Schizopolis (1996; Steven Soderbergh)
By Daniel Barnes
Although nearly forgotten in the Soderbergh oeuvre, the playfully piercing absurdist comedy Schizopolis is his most personal and original work. Intensely aware of and yet utterly freed from cinematic conventions of storytelling and style, Schizopolis is like the product of Luis Bunuel and Richard Lester collaborating on a Tex Avery cartoon adapted from a Franz Kafka novel.
It instantly became my favorite Soderbergh, in part because the cerebral prankster spirit of Schizopolis is in direct opposition to the antiseptic emptiness of so much of Soderbergh’s latter-day works. Films like Contagion and Haywire and Side Effects strip away the trappings of genre to their barest spines, but Soderbergh rarely attempts to refill that void. Made on a shoestring, Schizopolis has more lusty invention, droll self-analysis, and outlandish humor than his entire 21st-century output stacked end to end.
“A Manic, Anything-Goes Energy”
Barely released in 1996, Schizopolis is intensely aware of itself from the first moment, when Soderbergh calls “action” and then steps in front of the camera to declare this film “the most important motion picture” ever made. Soderbergh also stars as Fletcher Munson. He’s an office drone tabbed as an official speechwriter for the prophet of Eventualism, a Scientology-esque cult whose leader also looks a lot like Soderbergh.
These early scenes are spry and nonsensical, and Soderbergh the director drops in cartoon sound effects, sly cinematic in-jokes (the camera struggles to find the right passing automobile; characters speak in stage direction), and silly, self-indulgent asides. Diegesis gets chucked out the window. The film’s title appears on the shirt of an otherwise naked man; a tree bears the sign “Idea Missing”; functional supporting characters bear names like Attractive Woman #2 and Nameless Numberhead Man. There is a manic, anything-goes energy to Schizopolis, but the film is never ashamed of its intelligence, and as such it has the feel of early Woody Allen.
Schizopolis is above all about craziness, both in form and content. It’s about the insanity of relationships, of commingling art and commerce, and especially of filmmaking. Soderbergh made this movie at one of the bleakest moments in his life and career, and Schizopolis offers only two possible outcomes for artistic ambition – masturbating by yourself in a bathroom stall (the indie world) and rejecting your sense of self-identity (making Ocean’s 13).

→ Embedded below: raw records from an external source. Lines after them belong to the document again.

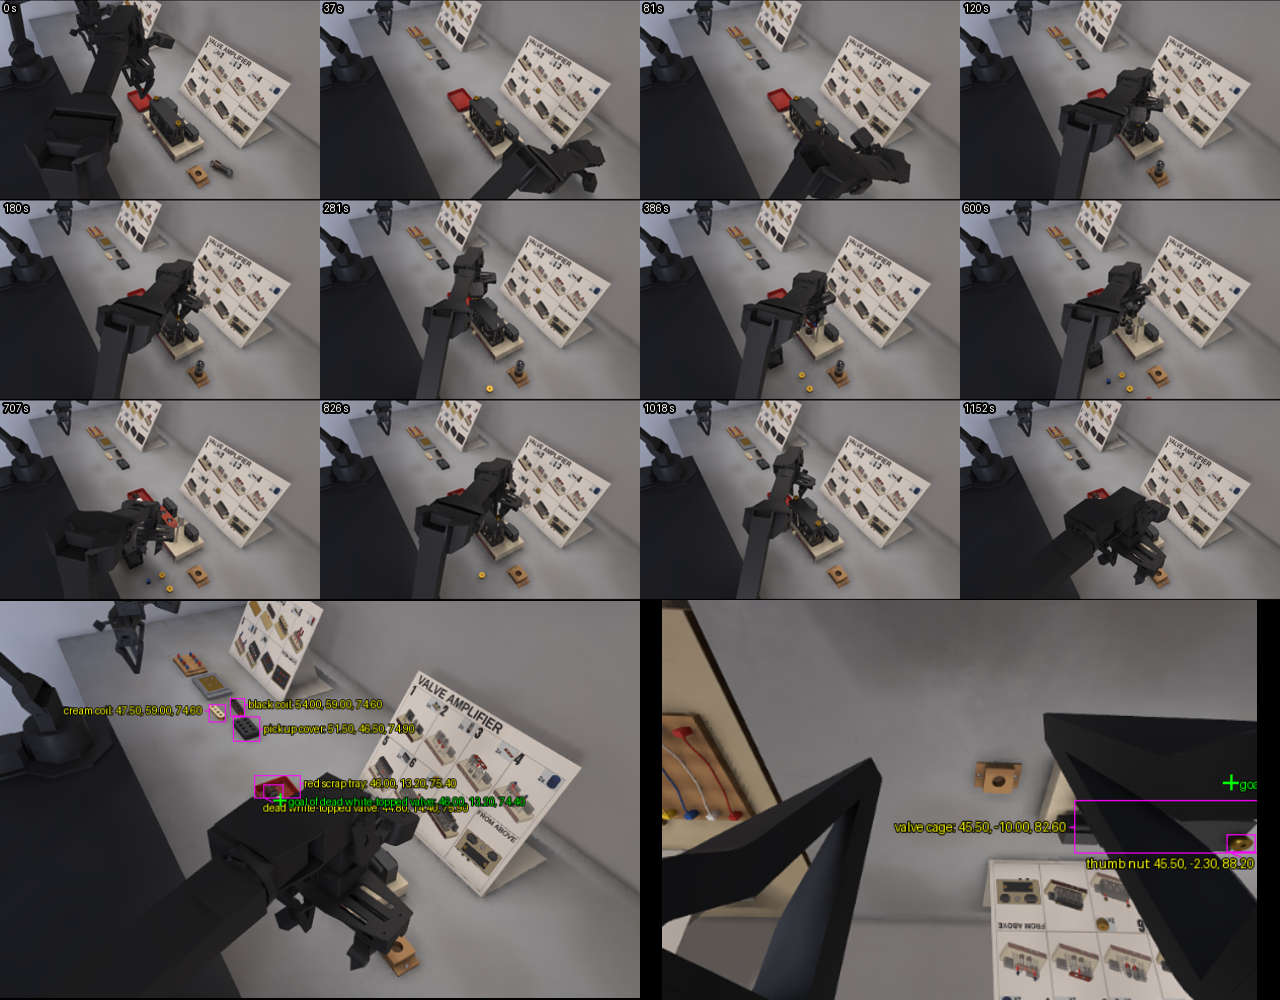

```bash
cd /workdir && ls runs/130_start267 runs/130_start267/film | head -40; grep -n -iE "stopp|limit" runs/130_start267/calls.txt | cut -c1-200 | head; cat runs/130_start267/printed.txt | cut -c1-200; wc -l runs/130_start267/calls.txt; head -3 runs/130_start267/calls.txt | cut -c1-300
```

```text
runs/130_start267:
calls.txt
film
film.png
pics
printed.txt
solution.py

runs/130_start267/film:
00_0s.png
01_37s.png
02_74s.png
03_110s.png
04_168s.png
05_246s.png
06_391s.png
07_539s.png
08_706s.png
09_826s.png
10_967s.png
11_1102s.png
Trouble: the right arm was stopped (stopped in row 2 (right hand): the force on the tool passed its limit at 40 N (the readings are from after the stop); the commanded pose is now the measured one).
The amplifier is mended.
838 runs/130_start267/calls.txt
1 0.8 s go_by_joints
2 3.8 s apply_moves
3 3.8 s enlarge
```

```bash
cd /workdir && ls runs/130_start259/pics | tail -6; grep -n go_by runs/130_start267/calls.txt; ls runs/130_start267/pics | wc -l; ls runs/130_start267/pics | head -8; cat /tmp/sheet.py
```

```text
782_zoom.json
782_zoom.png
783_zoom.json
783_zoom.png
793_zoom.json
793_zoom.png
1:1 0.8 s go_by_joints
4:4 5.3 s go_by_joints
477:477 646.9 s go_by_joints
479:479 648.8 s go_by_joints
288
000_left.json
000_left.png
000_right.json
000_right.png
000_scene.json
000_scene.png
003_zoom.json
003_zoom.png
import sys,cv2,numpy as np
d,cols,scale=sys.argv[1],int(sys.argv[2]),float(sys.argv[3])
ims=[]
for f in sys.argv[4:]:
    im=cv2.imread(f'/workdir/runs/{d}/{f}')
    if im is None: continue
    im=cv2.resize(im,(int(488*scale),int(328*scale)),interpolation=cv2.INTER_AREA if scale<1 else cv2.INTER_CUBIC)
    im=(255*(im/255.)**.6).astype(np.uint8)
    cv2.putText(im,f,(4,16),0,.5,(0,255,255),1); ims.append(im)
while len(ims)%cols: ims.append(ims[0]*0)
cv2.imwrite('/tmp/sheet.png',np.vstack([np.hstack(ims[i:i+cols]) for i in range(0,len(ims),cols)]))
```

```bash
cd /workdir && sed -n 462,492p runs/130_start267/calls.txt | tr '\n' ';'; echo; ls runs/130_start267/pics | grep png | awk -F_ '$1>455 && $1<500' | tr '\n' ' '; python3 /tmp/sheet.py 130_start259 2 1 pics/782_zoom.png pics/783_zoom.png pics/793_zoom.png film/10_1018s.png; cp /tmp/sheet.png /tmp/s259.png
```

In their similar urges to deny their ambitions to achieve success, there are a lot of similarities between Fletcher Munson and the Sandro character played by Gabriele Ferzetti in L’Avventura.
And there is so much more to unpack. A profound examination of sexual dissatisfaction and psychotic perception. A series of second-half twists involving entering other consciousnesses that predate Being John Malkovich by several years. Not to mention a deranged and surprisingly poignant take on the fallacy of language, culminating in characters replaying cheeky earlier scenes in a diversity of foreign tongues, and finally making sense.
Lest I give the impression that Schizopolis is not only insane but insanely funny, I should mention that it also offers one of the greatest farewell speeches in film history. It gets delivered as a tender farewell to an ex-lover: “There was a time when I felt like an old rag with a stain you couldn’t get out, and you… you were like a piece of rotting fruit on a window sill. And it was great.”
That sums up this unique, shaggy dog masterpiece. Schizopolis is a lot like a piece of rotting fruit, and it’s great.